Health equity & access
Digital health can widen the gap it was built to close. The inverse care law, the digital divide, and why every design default is a decision about who gets left out.
In one line
The inverse care law: the availability of good medical care tends to vary inversely with the need for it. Julian Tudor Hart wrote that in 1971 about physical clinics. Digital health obeys it too — and often more sharply, because software's defaults are invisible.
The uncomfortable pattern
Digital health is usually sold as a leveller: reach the village, skip the queue, democratise the specialist. Sometimes it does. But run the reasoning honestly and a different pattern appears.
Who benefits most from a teleconsultation app? Someone with a smartphone, reliable data, enough literacy to navigate it, a language it supports, a private place to take the call, and the confidence to describe symptoms to a stranger on video.
Now describe who that isn't. It isn't the elderly woman in a village with a shared handset and no private room. It isn't the daily-wage worker whose data pack ran out. It isn't the person whose first language the app doesn't speak.

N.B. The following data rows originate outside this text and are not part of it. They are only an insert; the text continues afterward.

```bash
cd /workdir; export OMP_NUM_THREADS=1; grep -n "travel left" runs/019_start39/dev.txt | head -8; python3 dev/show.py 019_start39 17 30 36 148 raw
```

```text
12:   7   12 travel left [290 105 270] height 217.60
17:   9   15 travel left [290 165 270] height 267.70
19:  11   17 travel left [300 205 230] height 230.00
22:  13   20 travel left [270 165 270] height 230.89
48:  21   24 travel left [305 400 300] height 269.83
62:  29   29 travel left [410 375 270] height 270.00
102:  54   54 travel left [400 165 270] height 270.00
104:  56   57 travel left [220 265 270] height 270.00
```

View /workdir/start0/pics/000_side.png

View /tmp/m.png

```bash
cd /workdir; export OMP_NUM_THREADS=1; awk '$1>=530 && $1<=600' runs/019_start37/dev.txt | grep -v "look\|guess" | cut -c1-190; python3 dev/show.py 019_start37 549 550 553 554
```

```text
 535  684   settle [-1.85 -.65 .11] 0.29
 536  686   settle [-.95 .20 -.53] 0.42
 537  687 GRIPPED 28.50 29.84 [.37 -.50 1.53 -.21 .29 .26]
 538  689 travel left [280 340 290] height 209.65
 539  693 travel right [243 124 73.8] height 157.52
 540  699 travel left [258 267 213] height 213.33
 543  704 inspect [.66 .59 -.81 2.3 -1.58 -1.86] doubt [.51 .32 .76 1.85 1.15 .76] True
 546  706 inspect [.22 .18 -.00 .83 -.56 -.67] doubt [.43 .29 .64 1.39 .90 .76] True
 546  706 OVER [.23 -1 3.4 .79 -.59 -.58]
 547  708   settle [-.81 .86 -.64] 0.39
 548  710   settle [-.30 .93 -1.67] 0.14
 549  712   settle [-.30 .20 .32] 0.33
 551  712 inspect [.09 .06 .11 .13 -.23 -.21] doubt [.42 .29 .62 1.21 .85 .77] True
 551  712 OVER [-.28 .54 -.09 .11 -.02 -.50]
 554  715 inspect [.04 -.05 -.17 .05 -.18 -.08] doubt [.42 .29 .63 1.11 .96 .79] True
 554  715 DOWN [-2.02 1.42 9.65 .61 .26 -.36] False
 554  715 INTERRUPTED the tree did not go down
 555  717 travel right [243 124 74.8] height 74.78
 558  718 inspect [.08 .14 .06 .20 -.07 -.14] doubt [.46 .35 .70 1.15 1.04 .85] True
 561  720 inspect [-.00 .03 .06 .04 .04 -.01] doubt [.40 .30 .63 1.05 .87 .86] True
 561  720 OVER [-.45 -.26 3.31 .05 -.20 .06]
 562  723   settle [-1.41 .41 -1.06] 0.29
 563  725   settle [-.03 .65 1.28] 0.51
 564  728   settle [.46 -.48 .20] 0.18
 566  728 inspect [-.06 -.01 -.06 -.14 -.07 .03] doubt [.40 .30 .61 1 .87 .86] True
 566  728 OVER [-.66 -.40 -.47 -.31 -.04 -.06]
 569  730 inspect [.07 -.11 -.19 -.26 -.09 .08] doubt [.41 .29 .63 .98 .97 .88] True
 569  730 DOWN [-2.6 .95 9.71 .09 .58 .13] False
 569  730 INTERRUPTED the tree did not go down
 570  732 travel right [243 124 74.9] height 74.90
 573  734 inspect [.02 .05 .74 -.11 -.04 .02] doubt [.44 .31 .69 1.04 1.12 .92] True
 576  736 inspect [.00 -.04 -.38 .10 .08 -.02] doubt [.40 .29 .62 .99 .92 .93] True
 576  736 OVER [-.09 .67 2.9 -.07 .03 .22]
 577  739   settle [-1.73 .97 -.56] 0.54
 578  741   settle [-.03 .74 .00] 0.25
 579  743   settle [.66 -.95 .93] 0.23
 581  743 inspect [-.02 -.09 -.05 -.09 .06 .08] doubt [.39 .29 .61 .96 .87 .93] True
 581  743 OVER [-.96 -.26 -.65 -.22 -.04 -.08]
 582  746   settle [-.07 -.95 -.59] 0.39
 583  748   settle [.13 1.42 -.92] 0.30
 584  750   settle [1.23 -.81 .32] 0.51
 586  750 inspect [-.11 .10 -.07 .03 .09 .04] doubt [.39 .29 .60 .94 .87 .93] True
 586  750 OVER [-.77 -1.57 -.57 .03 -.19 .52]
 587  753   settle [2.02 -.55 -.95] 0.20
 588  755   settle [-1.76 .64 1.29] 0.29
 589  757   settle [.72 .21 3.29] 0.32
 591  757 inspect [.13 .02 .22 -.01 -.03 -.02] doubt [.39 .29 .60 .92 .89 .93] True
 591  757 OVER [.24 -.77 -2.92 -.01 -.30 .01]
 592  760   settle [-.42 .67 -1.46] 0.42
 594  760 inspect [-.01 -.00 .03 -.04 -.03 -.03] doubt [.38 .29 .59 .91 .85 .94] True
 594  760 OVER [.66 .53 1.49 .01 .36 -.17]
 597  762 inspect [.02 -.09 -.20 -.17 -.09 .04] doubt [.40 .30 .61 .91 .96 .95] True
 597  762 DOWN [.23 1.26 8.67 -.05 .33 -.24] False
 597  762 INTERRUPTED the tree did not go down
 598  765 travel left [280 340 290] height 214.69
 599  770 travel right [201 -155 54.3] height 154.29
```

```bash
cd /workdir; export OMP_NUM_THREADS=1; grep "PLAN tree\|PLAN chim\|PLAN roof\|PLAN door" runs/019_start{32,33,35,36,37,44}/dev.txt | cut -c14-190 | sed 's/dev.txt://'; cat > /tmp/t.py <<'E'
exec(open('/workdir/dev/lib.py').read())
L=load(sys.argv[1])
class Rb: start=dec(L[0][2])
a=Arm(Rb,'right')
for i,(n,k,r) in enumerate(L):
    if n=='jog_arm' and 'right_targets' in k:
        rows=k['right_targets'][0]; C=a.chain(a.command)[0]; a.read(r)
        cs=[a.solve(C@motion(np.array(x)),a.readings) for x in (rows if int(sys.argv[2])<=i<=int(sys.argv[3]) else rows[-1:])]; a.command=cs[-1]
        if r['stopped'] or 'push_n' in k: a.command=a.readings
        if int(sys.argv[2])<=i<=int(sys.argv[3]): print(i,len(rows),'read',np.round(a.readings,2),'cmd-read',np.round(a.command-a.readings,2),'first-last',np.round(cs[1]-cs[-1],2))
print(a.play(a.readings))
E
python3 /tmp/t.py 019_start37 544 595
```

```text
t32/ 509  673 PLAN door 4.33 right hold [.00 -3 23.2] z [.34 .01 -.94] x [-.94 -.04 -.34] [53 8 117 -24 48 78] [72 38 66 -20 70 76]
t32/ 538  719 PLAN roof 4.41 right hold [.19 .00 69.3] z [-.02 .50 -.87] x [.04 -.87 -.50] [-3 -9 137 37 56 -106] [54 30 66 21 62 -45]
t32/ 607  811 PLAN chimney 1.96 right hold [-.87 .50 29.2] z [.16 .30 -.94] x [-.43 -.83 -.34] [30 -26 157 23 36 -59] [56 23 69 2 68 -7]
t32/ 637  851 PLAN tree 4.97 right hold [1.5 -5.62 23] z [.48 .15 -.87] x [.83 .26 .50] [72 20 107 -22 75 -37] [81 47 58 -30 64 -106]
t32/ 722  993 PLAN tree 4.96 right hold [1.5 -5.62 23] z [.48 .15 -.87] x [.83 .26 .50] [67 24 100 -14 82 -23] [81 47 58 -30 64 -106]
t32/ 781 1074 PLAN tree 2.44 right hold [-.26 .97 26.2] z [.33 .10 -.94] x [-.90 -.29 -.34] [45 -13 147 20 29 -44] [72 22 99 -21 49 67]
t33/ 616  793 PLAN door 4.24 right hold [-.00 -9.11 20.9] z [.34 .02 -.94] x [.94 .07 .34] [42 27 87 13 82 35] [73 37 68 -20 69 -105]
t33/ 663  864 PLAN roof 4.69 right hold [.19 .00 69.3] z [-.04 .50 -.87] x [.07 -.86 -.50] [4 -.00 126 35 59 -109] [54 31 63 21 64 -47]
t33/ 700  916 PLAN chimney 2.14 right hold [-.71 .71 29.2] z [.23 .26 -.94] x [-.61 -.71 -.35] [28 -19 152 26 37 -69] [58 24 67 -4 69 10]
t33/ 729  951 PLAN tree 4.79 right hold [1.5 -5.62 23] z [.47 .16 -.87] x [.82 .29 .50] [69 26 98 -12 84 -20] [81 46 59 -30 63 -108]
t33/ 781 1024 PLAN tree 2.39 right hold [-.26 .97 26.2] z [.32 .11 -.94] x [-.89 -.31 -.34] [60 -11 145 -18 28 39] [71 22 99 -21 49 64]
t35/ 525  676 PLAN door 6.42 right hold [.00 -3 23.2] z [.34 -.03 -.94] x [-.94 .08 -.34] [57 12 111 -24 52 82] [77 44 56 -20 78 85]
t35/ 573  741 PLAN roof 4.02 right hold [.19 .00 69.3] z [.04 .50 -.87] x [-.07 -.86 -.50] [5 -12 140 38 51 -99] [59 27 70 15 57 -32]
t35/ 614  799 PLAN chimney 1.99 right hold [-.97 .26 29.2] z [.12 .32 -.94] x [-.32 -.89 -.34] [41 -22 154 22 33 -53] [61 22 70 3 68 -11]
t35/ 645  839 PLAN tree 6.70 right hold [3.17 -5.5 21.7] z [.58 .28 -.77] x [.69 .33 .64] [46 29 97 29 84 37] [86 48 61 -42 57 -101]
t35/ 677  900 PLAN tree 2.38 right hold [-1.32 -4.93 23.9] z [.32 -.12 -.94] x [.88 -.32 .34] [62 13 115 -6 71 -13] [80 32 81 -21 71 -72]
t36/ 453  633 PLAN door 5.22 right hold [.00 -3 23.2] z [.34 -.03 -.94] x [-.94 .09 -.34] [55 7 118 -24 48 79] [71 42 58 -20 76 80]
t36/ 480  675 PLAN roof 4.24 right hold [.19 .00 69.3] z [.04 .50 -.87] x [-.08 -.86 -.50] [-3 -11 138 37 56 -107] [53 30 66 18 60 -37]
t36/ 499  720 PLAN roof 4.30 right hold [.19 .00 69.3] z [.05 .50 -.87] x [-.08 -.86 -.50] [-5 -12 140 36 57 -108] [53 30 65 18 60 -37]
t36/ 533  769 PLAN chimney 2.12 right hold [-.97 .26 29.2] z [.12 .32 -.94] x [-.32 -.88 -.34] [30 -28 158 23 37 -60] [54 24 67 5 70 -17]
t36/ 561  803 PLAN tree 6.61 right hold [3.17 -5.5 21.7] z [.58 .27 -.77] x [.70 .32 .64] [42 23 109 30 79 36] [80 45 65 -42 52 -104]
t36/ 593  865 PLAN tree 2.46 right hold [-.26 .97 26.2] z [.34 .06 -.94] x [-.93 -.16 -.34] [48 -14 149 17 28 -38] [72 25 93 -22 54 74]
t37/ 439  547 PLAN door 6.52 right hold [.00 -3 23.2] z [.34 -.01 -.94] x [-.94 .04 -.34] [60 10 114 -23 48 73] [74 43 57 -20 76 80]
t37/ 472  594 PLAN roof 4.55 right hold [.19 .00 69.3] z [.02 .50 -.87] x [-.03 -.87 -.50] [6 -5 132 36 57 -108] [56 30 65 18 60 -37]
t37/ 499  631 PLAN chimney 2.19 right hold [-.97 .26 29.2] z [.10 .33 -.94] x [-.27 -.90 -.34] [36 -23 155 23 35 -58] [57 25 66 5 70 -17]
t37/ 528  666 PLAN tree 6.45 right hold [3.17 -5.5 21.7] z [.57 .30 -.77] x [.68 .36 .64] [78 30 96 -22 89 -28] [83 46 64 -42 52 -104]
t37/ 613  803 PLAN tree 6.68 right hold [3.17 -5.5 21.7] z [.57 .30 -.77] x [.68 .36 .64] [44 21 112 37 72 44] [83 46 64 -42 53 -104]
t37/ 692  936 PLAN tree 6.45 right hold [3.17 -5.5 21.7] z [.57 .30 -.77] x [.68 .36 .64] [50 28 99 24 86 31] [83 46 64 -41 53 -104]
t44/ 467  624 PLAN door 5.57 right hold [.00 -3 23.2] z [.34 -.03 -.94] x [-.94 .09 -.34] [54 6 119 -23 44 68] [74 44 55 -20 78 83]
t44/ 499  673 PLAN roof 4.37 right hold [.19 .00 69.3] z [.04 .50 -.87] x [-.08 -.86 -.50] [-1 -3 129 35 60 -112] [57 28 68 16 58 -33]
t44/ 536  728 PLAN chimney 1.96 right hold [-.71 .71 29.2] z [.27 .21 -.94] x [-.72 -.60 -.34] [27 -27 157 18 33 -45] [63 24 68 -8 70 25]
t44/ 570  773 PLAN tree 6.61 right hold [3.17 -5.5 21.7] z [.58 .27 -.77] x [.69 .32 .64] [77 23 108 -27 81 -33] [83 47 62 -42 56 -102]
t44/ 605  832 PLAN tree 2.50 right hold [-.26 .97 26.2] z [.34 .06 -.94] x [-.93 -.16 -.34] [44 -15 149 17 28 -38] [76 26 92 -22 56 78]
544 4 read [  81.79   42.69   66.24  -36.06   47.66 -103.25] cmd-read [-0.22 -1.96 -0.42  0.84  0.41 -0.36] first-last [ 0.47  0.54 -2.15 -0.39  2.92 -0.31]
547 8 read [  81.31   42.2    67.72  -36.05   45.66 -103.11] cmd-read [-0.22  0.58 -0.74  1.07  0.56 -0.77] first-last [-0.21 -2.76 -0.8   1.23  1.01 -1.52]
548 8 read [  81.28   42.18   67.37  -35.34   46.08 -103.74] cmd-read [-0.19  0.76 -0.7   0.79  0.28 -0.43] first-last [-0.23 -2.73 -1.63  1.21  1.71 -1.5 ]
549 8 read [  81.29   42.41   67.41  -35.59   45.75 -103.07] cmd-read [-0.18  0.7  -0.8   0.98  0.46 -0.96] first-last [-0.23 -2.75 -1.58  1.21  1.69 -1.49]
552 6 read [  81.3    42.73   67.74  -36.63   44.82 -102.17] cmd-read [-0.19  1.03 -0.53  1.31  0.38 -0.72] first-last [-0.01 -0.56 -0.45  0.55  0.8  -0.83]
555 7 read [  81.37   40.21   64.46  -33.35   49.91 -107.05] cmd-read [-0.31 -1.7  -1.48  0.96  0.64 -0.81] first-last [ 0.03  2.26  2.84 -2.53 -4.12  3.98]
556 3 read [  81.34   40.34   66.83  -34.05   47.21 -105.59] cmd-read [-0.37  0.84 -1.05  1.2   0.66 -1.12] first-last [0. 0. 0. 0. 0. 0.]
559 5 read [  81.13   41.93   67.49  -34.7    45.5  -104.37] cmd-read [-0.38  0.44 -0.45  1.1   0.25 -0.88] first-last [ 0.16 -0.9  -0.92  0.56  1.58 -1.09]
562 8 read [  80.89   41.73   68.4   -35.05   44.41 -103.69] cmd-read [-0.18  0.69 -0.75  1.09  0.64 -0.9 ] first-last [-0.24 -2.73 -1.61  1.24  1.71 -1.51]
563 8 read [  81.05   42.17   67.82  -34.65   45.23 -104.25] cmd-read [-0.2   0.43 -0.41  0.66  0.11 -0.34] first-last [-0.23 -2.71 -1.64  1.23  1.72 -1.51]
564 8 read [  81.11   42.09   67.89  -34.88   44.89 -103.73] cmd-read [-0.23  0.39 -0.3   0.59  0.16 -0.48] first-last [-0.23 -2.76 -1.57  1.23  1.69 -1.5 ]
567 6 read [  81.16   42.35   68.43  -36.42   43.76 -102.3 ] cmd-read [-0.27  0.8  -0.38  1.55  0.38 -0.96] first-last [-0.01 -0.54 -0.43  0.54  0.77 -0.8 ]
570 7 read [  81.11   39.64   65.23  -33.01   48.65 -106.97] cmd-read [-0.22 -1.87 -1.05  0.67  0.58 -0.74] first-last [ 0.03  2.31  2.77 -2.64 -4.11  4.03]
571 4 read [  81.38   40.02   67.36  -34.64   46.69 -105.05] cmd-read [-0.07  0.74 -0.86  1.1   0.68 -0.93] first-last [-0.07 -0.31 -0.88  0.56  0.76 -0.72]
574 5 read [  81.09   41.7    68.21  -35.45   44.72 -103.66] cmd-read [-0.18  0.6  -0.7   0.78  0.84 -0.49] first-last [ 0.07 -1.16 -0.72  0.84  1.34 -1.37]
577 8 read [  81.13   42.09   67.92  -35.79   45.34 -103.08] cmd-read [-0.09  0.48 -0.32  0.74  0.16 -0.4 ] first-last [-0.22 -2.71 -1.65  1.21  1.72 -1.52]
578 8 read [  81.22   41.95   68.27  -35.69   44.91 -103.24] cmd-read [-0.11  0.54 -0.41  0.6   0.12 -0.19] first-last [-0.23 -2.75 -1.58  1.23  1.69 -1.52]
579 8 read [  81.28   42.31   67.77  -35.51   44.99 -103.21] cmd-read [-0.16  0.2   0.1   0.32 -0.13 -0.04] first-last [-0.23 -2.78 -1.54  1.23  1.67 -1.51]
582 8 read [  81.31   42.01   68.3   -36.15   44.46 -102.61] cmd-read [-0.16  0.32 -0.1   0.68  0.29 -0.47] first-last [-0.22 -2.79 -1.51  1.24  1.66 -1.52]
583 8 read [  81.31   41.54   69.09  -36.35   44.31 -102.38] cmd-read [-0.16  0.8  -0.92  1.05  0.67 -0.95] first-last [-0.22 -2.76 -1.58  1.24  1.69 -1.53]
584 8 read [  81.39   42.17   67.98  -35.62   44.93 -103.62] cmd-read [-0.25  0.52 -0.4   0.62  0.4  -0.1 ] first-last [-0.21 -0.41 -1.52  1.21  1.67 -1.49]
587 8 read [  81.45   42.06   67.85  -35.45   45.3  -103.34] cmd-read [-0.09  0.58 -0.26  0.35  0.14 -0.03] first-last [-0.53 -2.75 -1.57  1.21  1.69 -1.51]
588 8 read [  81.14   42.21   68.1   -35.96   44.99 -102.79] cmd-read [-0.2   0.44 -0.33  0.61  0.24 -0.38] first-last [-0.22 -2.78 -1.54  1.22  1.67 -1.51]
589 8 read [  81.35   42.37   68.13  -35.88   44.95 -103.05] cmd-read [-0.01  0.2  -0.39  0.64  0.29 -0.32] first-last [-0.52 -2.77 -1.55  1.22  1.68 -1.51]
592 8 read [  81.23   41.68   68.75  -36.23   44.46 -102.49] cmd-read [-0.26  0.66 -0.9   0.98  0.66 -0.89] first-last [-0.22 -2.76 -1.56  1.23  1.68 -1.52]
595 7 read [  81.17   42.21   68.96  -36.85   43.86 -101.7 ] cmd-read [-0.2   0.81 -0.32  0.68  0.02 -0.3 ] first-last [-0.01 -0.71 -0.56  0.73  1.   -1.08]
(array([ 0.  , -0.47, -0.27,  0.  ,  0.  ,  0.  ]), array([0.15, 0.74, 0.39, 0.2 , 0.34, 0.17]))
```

The people who most need better access are the least equipped to use the thing built to give it to them. So a service that helps everyone by 20% widens the absolute gap — because 20% of a lot is more than 20% of a little. Improvement and inequity are entirely compatible, and almost nobody measures the second.
The divide is not one thing
"Digital divide" flattens several separate barriers, and conflating them produces useless solutions:
- Device — no smartphone, or a shared family one that belongs to someone else.
- Connectivity — no data, expensive data, or coverage that fails when it matters.
- Literacy — reading at all, and then digital literacy, which is a separate skill.
- Language — an app in English in a country with twenty-two official languages.
- Disability — screen readers, contrast, motor control. Frequently an afterthought.
- Gender — in many contexts men control the household phone. This is a health-access issue that no amount of app design fixes.
- Trust — a legitimate reluctance to put your health on a government or corporate system, held most strongly by people with the most reason for it.
Each needs a different answer. Giving someone a phone doesn't fix language. Translating doesn't fix trust.
Where it shows in what we build
- Algorithms trained on well-resourced populations and deployed on everyone. The model didn't learn about the people who weren't in the data.
- Pulse oximeters calibrated on light skin, missing hypoxaemia in darker-skinned patients — a device-design decision that became a clinical harm.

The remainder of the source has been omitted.